Variables Affecting Performance
- -------------------------------

          The principal variables which determine the net performance of the
Fund are gross profitability and interest income. During all periods set forth
under "Selected Financial Data," the interest rates in many countries were at
unusually low levels. The low interest rates in the United States (although
higher than in many other countries) negatively impacted revenues because
interest income is typically a major component of the Fund's profitability. In
addition, low interest rates are frequently associated with reduced fixed income
market volatility, and in static markets the Fund's profit potential generally
tends to be diminished. On the other hand, during periods of higher interest
rates, the relative attractiveness of a high risk investment such as the Fund
may be reduced as compared to high yielding and much lower risk fixed-income
investments.

                                      -12-
<PAGE>
 
          The Fund's Brokerage Commissions and Administrative Fees are a
constant percentage of the Fund's assets allocated to trading. The only Fund
costs (other than the insignificant currency trading costs) which are not based
on a percentage of the Fund's assets (allocated to trading or total) are the
Profit Shares payable to the Advisors on an Advisor-by-Advisor basis. During
periods when Profit Shares are a high percentage of net trading gains, it is
likely that there has been substantial performance non-correlation among the
Advisors (so that the total Profit Shares paid to those Advisors which have
traded profitably are a high percentage, or perhaps even in excess, of the total
profits recognized, as other Advisors have incurred offsetting losses, reducing
overall trading gains but not the Profit Shares paid to the successful 
Advisors) --suggesting the likelihood of generally trendless, non-consensus
markets.

          Unlike many investment fields, there is no meaningful distinction in
the operation of the Fund between realized and unrealized profits. Most of the
contracts traded by the Fund are highly liquid and can be closed out at any
time.

          Except in unusual circumstances, factors -- regulatory approvals, cost
of goods sold, employee relations and the like -- which often materially affect
an operating business have virtually no impact on the Fund.

Liquidity; Capital Resources
- ----------------------------

          The Fund sells no securities other than the Units. The Fund borrows
only to a limited extent and only on a strictly short-term basis in order to
finance losses on non-U.S. dollar denominated trading positions pending the
conversion of the Fund's dollar deposits. These borrowings are at a prevailing
short-term rate in the relevant currency. They have been immaterial to the
Fund's operation to date and are expected to continue to be so.

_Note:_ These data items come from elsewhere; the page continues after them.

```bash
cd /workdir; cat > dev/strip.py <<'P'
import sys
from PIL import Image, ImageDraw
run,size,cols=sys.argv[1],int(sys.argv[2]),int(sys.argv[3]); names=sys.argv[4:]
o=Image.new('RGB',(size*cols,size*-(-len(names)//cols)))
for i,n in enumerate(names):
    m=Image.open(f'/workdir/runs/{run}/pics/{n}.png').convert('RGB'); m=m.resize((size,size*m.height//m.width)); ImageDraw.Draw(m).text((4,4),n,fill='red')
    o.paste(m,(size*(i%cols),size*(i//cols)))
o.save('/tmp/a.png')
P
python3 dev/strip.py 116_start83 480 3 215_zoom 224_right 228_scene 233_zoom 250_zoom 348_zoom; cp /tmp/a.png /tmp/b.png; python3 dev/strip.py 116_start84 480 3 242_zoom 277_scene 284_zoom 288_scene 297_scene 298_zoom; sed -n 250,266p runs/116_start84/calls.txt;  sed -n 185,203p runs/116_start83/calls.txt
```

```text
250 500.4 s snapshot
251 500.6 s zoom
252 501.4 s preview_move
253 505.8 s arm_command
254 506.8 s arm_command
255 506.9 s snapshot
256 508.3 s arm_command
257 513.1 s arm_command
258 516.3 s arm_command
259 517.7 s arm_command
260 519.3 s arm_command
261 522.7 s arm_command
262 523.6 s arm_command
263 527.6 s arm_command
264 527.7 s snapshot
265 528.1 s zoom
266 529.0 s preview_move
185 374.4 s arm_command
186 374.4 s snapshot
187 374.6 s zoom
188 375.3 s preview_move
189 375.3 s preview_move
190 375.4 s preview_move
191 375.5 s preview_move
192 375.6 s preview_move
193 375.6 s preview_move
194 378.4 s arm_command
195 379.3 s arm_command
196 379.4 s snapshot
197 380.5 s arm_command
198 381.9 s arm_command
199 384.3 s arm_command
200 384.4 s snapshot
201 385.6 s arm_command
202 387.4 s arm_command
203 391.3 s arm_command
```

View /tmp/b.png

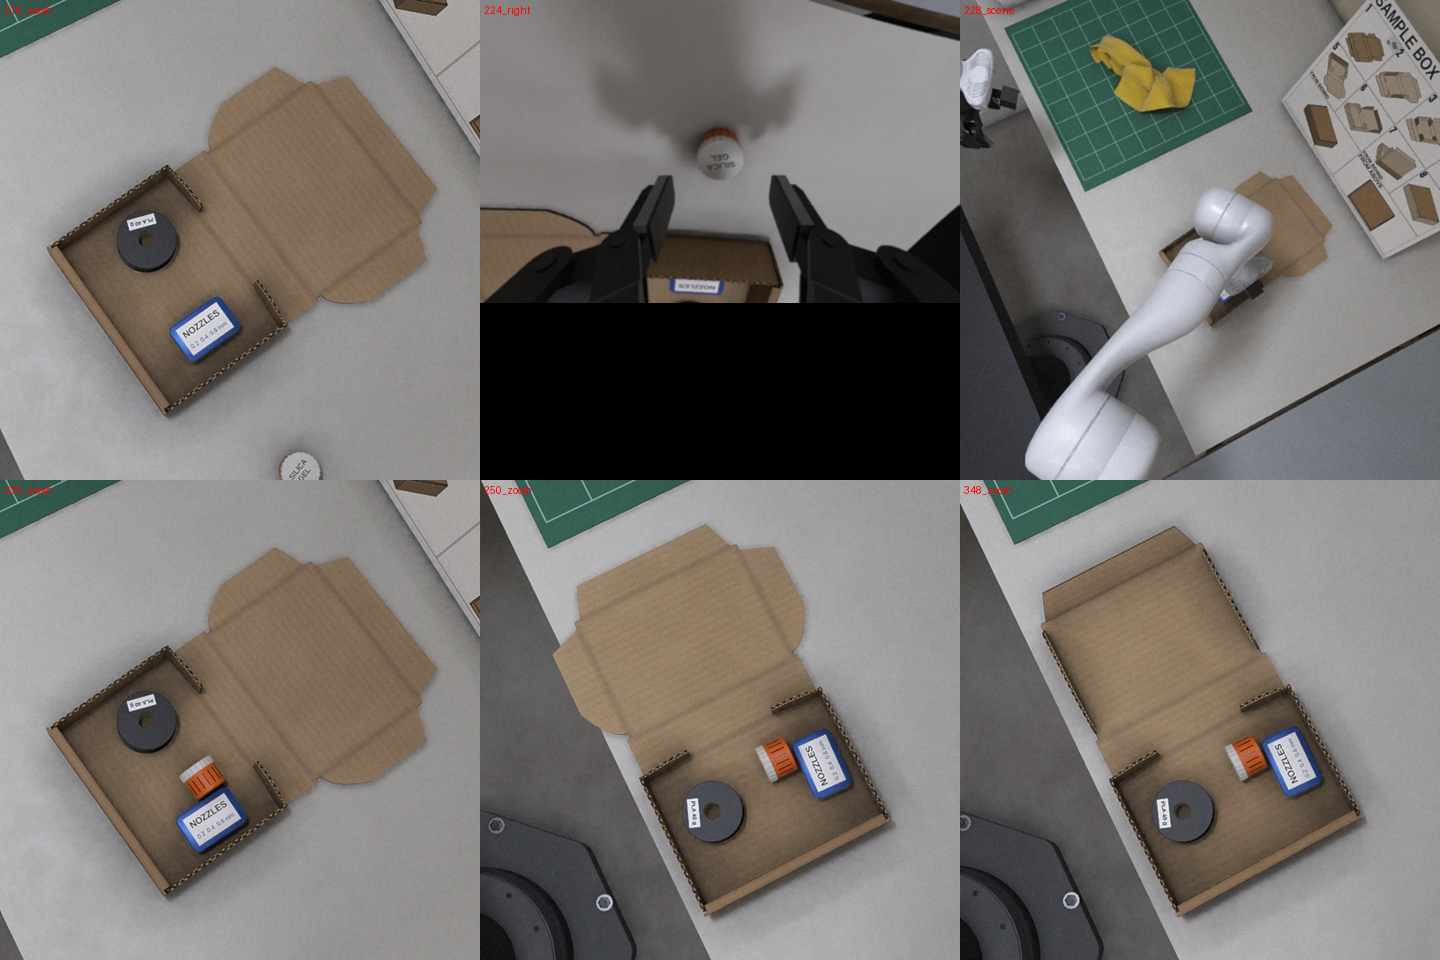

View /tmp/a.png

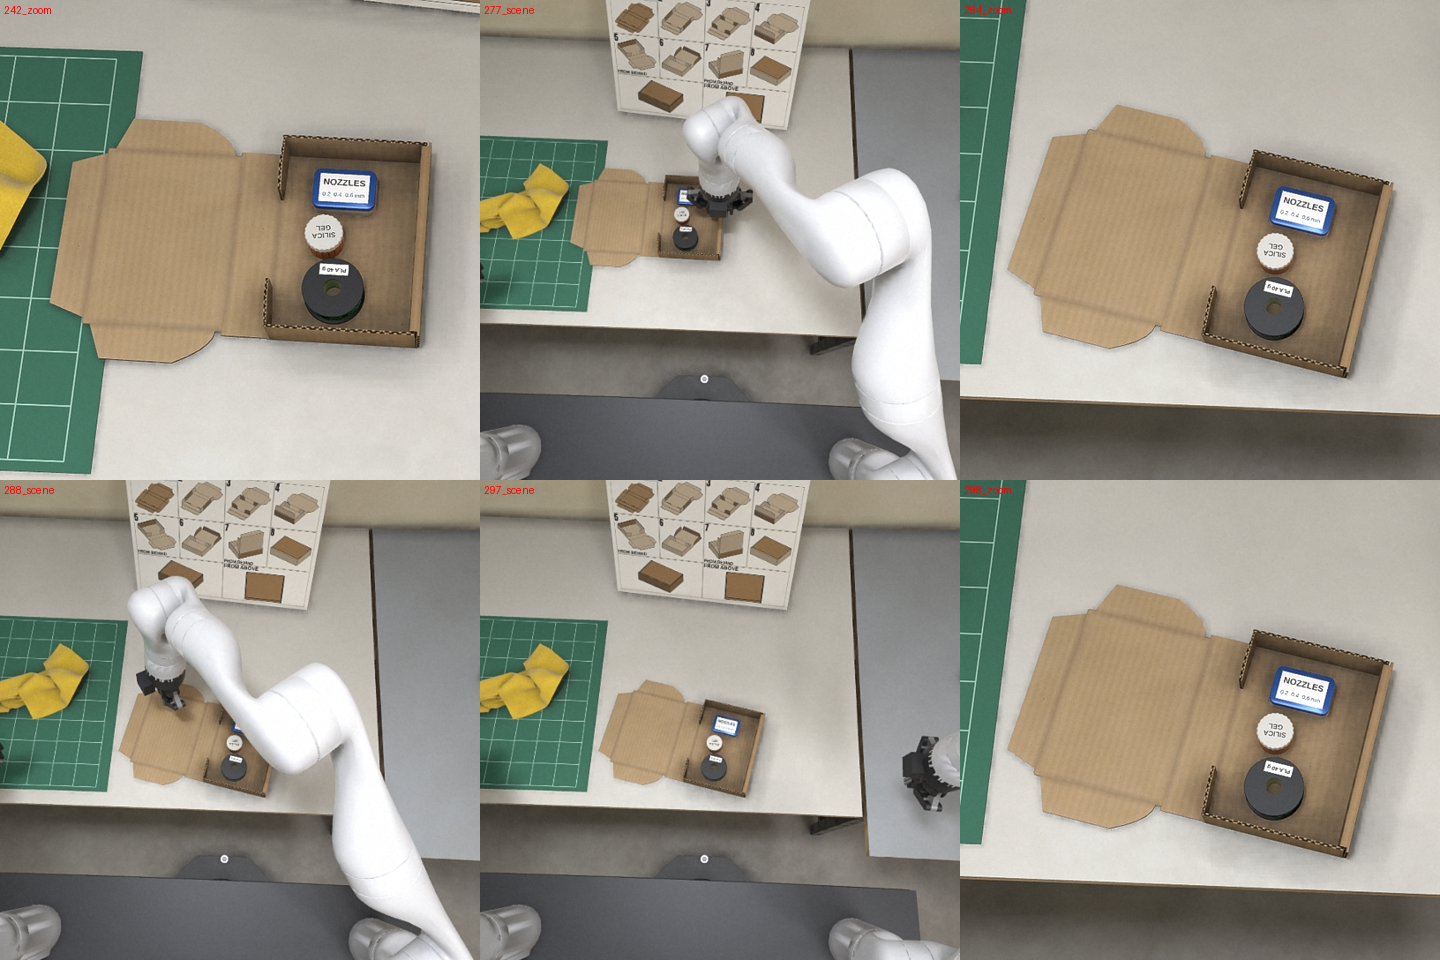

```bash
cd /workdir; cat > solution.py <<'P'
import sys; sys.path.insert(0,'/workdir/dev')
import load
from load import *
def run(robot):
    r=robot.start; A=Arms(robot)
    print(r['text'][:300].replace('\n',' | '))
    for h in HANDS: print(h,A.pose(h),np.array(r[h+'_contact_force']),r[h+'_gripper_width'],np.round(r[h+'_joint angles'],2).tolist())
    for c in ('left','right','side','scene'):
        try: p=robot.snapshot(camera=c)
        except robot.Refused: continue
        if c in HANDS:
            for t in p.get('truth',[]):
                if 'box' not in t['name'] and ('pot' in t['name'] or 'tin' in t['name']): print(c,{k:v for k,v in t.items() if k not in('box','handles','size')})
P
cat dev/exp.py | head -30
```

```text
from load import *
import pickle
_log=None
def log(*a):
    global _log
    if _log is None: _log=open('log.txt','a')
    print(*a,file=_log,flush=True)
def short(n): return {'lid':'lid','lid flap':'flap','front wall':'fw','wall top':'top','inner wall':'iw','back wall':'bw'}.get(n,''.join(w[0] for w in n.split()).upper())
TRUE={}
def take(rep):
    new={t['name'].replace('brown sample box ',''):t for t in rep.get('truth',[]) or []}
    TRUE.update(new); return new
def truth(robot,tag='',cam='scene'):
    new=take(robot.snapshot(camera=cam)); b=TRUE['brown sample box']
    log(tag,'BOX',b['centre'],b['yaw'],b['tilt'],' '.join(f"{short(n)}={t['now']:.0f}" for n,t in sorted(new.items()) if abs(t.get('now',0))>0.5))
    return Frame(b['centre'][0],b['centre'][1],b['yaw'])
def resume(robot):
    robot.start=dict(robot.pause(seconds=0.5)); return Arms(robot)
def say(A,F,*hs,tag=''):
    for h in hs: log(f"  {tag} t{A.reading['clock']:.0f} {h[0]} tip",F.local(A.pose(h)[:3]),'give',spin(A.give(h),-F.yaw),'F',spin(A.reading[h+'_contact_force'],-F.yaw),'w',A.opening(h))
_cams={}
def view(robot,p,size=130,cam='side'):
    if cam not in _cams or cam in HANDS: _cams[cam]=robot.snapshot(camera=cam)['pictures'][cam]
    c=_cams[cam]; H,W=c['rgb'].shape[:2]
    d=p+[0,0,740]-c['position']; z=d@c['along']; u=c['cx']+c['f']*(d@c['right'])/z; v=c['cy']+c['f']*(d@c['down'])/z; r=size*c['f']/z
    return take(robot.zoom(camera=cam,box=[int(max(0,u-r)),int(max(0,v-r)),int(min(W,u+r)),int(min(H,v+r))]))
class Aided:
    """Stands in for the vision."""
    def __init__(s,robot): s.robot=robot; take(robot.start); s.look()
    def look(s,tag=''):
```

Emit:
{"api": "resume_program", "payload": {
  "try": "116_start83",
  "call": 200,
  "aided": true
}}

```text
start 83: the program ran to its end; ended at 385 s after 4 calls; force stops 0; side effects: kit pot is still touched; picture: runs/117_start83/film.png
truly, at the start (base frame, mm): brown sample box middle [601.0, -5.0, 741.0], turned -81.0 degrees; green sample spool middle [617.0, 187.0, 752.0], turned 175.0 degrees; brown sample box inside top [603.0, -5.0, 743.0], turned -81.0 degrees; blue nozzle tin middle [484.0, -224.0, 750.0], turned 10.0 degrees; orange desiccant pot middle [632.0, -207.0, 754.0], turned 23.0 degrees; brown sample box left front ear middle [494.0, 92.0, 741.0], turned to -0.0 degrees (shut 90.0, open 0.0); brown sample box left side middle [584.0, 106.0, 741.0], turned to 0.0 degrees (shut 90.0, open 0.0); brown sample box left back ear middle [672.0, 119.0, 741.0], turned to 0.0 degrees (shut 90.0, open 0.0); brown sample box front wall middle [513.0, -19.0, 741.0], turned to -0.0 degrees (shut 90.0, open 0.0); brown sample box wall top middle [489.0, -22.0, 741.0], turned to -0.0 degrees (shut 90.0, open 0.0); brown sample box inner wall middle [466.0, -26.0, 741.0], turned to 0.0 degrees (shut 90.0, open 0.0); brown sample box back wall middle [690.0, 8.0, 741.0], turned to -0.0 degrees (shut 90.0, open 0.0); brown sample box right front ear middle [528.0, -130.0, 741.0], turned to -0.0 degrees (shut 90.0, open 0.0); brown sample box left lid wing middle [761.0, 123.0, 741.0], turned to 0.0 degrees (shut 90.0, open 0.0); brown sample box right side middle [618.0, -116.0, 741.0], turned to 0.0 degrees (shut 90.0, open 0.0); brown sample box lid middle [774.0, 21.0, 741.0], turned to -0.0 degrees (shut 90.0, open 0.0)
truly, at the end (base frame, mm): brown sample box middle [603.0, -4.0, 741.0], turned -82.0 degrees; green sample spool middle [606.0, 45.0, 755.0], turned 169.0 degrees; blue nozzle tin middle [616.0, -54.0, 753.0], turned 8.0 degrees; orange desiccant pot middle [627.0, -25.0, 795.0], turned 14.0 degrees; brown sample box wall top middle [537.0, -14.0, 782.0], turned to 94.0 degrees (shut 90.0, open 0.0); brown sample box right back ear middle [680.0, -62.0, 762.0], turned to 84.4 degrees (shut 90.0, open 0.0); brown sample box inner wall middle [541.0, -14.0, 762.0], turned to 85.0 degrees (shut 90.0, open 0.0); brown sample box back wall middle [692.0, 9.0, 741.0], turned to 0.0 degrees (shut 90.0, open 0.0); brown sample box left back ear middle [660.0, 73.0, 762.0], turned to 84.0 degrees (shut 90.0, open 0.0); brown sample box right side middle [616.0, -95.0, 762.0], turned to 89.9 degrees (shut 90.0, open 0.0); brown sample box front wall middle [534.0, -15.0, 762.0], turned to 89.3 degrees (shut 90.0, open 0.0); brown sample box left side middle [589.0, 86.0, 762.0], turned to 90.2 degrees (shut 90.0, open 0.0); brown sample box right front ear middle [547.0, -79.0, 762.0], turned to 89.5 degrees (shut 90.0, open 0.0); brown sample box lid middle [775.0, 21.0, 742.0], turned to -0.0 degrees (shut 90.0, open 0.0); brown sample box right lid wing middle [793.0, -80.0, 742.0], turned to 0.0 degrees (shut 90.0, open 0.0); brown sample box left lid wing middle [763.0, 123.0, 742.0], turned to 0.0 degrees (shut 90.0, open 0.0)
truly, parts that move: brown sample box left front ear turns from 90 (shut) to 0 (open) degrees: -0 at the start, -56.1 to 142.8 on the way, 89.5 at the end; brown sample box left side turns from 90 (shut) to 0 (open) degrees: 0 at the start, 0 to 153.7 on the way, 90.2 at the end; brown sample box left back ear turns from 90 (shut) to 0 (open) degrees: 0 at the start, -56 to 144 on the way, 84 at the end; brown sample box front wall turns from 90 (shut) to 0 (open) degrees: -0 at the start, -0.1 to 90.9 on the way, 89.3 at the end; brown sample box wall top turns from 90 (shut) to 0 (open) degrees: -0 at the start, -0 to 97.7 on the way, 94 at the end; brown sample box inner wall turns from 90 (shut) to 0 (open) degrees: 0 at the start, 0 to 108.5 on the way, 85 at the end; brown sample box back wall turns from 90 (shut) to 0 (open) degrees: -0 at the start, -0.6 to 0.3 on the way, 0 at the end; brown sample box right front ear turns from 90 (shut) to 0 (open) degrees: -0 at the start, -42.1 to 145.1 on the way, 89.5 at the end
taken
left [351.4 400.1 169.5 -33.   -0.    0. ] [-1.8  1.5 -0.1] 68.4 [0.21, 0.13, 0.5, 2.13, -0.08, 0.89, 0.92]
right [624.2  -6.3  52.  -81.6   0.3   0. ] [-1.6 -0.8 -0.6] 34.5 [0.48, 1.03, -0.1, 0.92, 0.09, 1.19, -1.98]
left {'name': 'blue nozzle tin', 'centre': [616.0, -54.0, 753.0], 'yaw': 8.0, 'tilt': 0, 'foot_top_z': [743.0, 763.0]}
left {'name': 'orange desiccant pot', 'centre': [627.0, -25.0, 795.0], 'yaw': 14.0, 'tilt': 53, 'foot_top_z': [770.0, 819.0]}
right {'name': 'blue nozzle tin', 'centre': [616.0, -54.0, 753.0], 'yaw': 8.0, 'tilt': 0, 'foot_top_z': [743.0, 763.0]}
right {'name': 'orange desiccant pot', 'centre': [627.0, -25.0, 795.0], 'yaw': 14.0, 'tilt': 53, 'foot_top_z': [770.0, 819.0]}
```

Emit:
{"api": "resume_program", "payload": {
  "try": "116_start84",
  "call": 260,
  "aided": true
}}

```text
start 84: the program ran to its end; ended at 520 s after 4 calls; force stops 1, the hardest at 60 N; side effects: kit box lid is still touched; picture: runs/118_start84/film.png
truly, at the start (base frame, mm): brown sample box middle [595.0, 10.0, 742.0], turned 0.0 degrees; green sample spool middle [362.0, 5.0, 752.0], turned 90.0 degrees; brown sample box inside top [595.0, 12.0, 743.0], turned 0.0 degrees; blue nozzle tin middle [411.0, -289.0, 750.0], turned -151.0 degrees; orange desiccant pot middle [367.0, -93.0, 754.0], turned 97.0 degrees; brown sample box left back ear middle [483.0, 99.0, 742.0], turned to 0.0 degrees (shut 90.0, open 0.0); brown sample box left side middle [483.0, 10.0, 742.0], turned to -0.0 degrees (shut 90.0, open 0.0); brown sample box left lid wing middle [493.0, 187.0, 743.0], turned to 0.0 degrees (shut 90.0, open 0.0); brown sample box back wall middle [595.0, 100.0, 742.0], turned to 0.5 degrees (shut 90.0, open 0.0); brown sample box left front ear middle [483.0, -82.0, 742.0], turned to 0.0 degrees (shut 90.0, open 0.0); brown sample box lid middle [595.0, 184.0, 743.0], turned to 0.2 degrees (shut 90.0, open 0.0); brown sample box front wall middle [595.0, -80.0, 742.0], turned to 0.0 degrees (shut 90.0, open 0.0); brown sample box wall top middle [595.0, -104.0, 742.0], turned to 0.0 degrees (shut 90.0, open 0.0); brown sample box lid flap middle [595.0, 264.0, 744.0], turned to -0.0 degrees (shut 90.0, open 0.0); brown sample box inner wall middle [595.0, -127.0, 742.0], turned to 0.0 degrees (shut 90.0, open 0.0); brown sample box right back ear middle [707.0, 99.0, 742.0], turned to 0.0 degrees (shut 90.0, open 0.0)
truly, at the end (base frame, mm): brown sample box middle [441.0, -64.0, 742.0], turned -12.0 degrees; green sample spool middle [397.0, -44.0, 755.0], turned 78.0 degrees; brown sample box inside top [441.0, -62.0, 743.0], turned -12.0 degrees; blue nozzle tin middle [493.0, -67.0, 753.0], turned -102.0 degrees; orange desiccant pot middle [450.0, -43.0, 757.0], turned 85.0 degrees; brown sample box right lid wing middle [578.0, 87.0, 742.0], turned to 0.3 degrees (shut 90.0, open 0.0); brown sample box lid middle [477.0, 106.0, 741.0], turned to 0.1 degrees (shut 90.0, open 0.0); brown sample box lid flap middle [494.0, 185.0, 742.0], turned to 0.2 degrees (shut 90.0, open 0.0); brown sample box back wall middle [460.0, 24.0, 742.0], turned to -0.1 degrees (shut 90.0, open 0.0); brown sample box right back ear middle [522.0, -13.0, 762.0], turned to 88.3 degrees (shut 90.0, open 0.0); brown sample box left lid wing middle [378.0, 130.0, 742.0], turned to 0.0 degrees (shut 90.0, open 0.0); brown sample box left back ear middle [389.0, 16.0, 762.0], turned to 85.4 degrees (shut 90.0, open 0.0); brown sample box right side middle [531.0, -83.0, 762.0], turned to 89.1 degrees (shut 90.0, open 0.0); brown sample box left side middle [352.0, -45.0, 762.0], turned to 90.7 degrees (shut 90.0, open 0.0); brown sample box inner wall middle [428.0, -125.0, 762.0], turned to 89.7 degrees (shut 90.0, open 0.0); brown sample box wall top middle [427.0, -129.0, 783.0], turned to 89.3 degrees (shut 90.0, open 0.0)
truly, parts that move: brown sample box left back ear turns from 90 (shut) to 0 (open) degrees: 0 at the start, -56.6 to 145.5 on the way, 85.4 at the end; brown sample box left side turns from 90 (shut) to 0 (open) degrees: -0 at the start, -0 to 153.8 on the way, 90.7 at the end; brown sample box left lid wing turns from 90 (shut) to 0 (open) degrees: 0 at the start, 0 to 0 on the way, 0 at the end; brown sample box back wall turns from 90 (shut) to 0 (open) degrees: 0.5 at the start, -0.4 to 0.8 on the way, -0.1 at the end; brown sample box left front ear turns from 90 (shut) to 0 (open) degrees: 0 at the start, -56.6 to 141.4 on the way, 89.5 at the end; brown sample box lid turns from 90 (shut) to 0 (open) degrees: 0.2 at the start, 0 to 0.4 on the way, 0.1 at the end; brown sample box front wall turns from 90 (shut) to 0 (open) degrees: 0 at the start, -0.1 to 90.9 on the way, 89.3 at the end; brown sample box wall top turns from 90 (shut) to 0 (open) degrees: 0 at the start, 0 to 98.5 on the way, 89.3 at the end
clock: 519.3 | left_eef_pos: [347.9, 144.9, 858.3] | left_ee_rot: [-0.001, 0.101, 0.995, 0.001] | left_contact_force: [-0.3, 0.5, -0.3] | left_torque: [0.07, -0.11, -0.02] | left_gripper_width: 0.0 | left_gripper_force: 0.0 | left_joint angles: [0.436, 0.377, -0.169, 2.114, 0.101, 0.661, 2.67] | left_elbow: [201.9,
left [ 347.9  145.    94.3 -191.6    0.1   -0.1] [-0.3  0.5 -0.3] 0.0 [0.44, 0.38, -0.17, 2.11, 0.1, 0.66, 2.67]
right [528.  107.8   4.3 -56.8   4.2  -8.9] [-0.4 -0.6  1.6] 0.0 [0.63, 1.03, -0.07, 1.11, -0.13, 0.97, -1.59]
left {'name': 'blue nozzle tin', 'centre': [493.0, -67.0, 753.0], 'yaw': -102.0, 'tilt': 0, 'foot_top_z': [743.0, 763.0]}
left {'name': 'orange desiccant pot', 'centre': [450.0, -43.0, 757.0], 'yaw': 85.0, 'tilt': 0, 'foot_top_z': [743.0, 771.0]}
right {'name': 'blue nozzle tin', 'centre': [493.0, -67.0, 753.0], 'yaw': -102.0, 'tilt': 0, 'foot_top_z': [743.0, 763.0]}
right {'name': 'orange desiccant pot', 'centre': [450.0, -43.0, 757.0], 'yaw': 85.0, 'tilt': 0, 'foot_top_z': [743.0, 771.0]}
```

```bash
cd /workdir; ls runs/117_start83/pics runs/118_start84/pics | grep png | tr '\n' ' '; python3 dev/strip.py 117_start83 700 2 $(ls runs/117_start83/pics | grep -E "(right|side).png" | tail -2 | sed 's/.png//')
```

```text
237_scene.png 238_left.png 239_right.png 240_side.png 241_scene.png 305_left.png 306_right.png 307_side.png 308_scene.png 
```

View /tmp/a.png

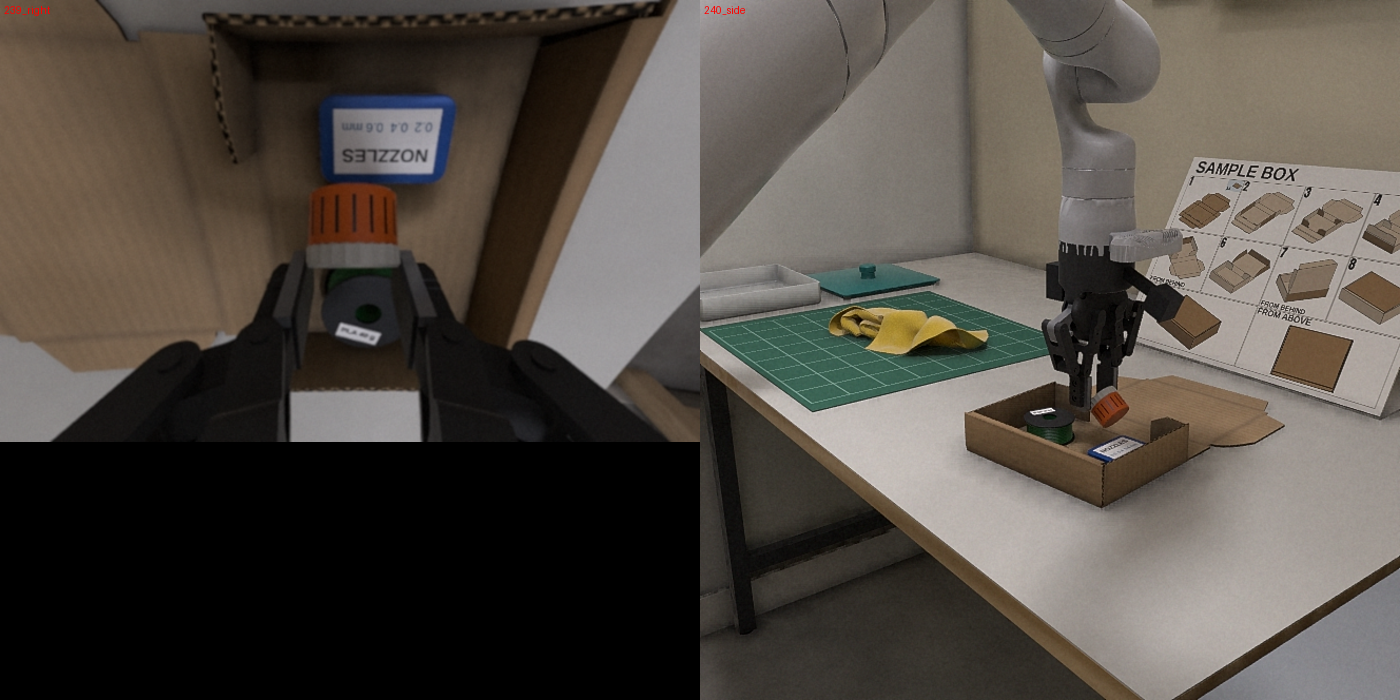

          Substantially all of the Fund's assets are held in cash. The Net Asset
Value of the Fund's cash is not affected by inflation. However, changes in
interest rates could cause periods of strong up or down price trends, during
which the Fund's profit potential generally increases. Inflation in commodity
prices could also generate price movements which the strategies might
successfully follow.

          Substantially all of the Fund's assets are held in cash. Accordingly,
except in very unusual circumstances, the Fund should be able to close out any
or all of its open trading positions and liquidate any or all of its securities
holdings quickly and at market prices. This permits an Advisor to limit losses
as well as reduce market exposure on short notice should its strategies indicate
doing so. In addition, because there is a readily available market value for the
Fund's positions and assets, the Fund's monthly Net Asset Value calculations are
precise, and investors need only wait 10 business days to receive the full
redemption proceeds of their Units.

 
     YEAR 2000 COMPLIANCE INITIATIVE

          As the millennium approaches, Merrill Lynch has undertaken initiatives
to address the Year 2000 problem (the "Y2K problem"). The Y2K problem is the
result of a widespread programming technique that causes computer systems to
identify a date based on the last two numbers of a year, with the assumption
that the first two numbers of the year are "19". As a result, the year 2000
would be stored as "00," causing computers to incorrectly interpret the year as
1900. Left uncorrected, the Y2K problem may cause information technology systems
(e.g., computer databases) and non-information technology systems (e.g.,
elevators) to produce incorrect data or cease operating completely.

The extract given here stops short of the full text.